TMLR Paper9150 Authors

22 May 2026 (modified: 31 May 2026)Under review for TMLREveryoneRevisionsBibTeXCC BY 4.0
Abstract: Vision Transformers scale quadratically with input resolution, making high-resolution training prohibitively expensive, yet detection and segmentation demand it. A natural alternative is resolution extrapolation: train at low resolution and deploy at higher resolution without fine-tuning. Whether this works depends entirely on the positional encoding. Modern encodings such as RoPE, ALiBi, YaRN, and FIRE enable striking length extrapolation in language models, but their behaviour on 2D image grids is largely unknown. We present a systematic study, training a single ViT-Tiny on ImageNet-100 at 224 × 224 and evaluating zero-shot up to 1024 × 1024 (4.57×) on classification COCO detection, and ADE20K segmentation.

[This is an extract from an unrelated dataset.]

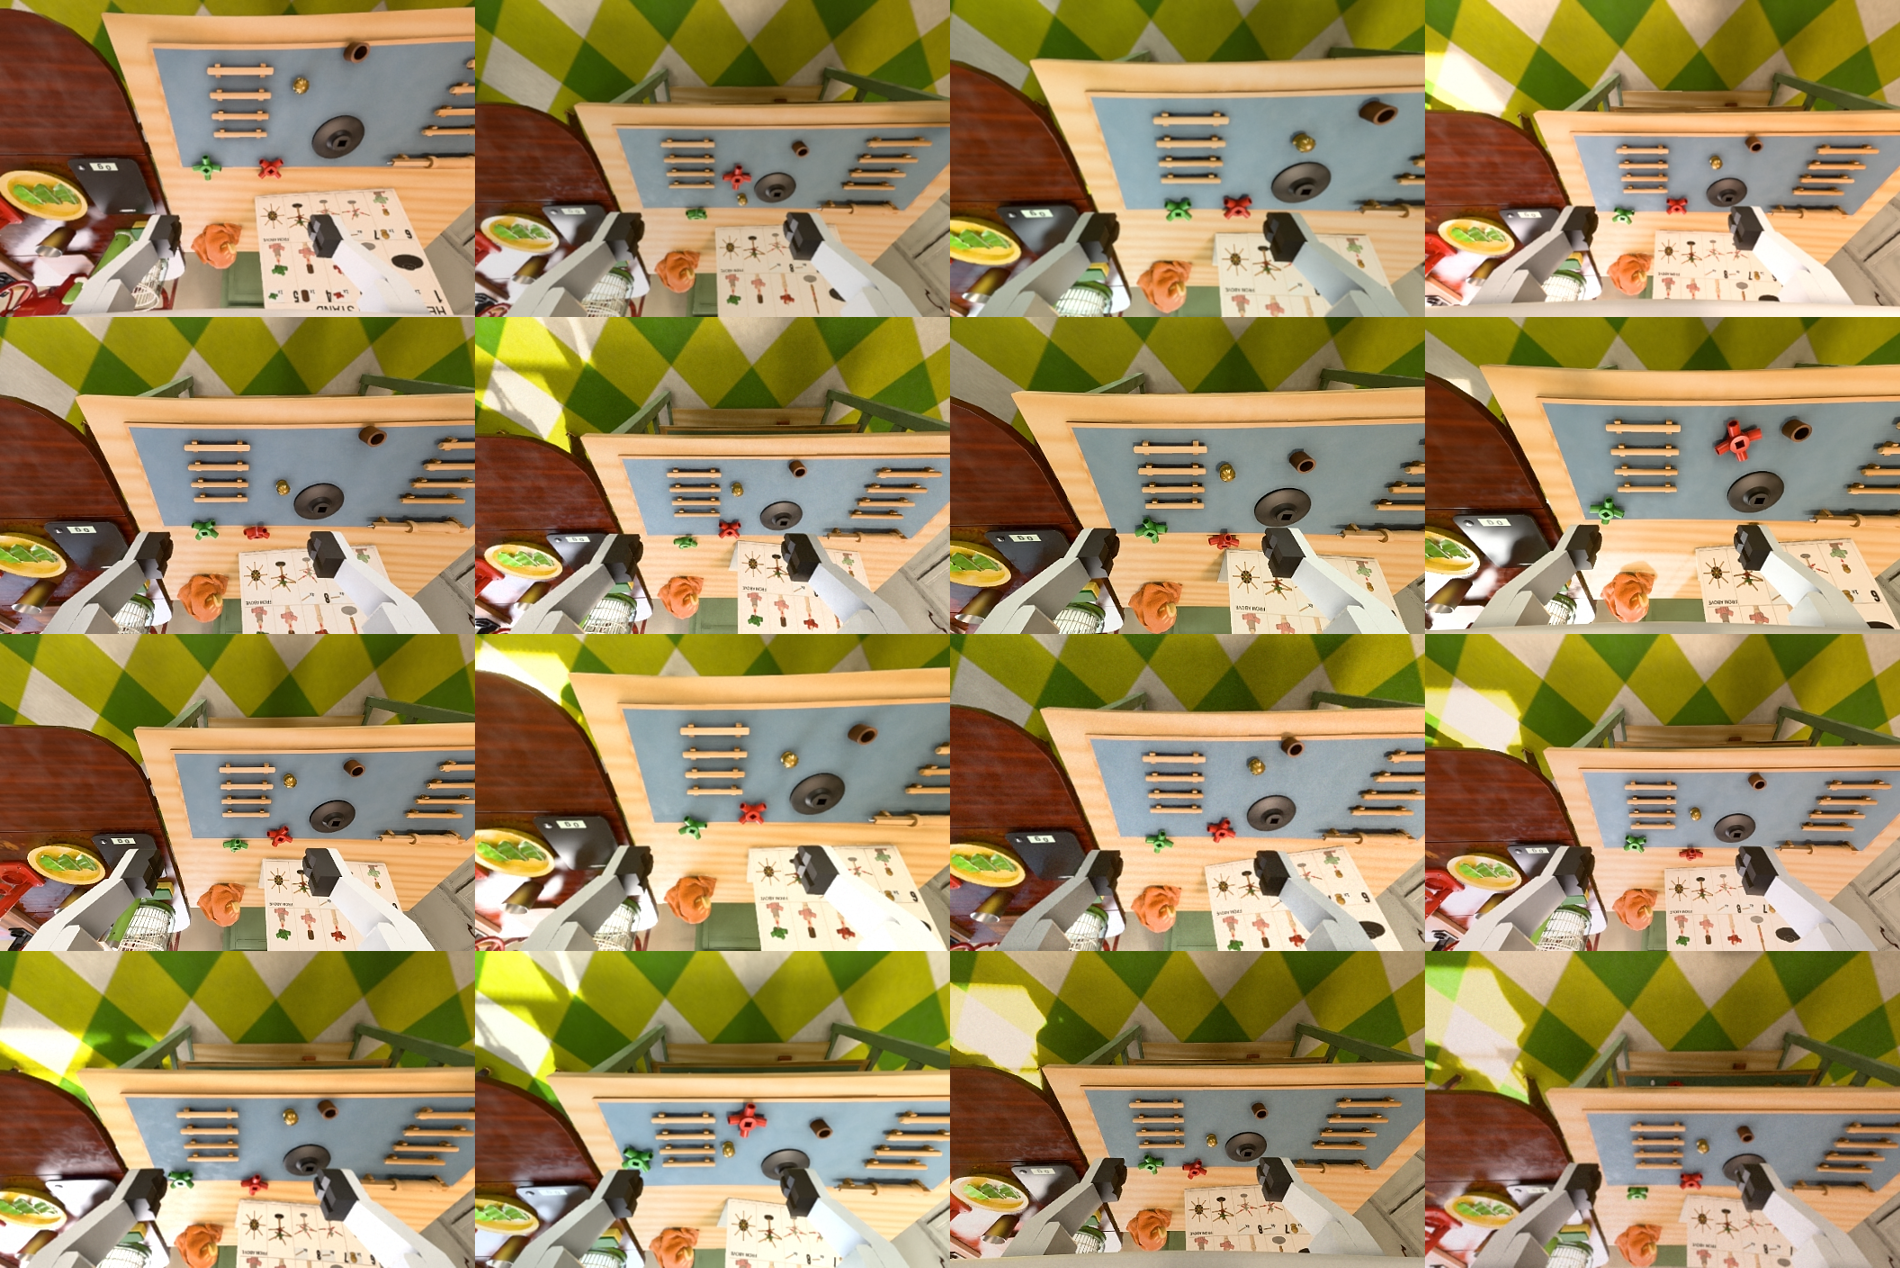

Across all three tasks, additive attention-bias methods consistently outperform rotation-based methods at large scales: at 4.57×, FIRE retains 63.1% Top-1 accuracy while RoPE collapses to 18.9%. An attention-entropy analysis shows that bias-based encodings preserve focused, semantically coherent attention, whereas rotation-based phases drift out of distribution and induce attention collapse. These results recast extrapolation robustness as the primary axis for choosing positional encodings, and yield a practical recipe for resolution-flexible Vision Transformers.
Submission Type: Long submission (more than 12 pages of main content)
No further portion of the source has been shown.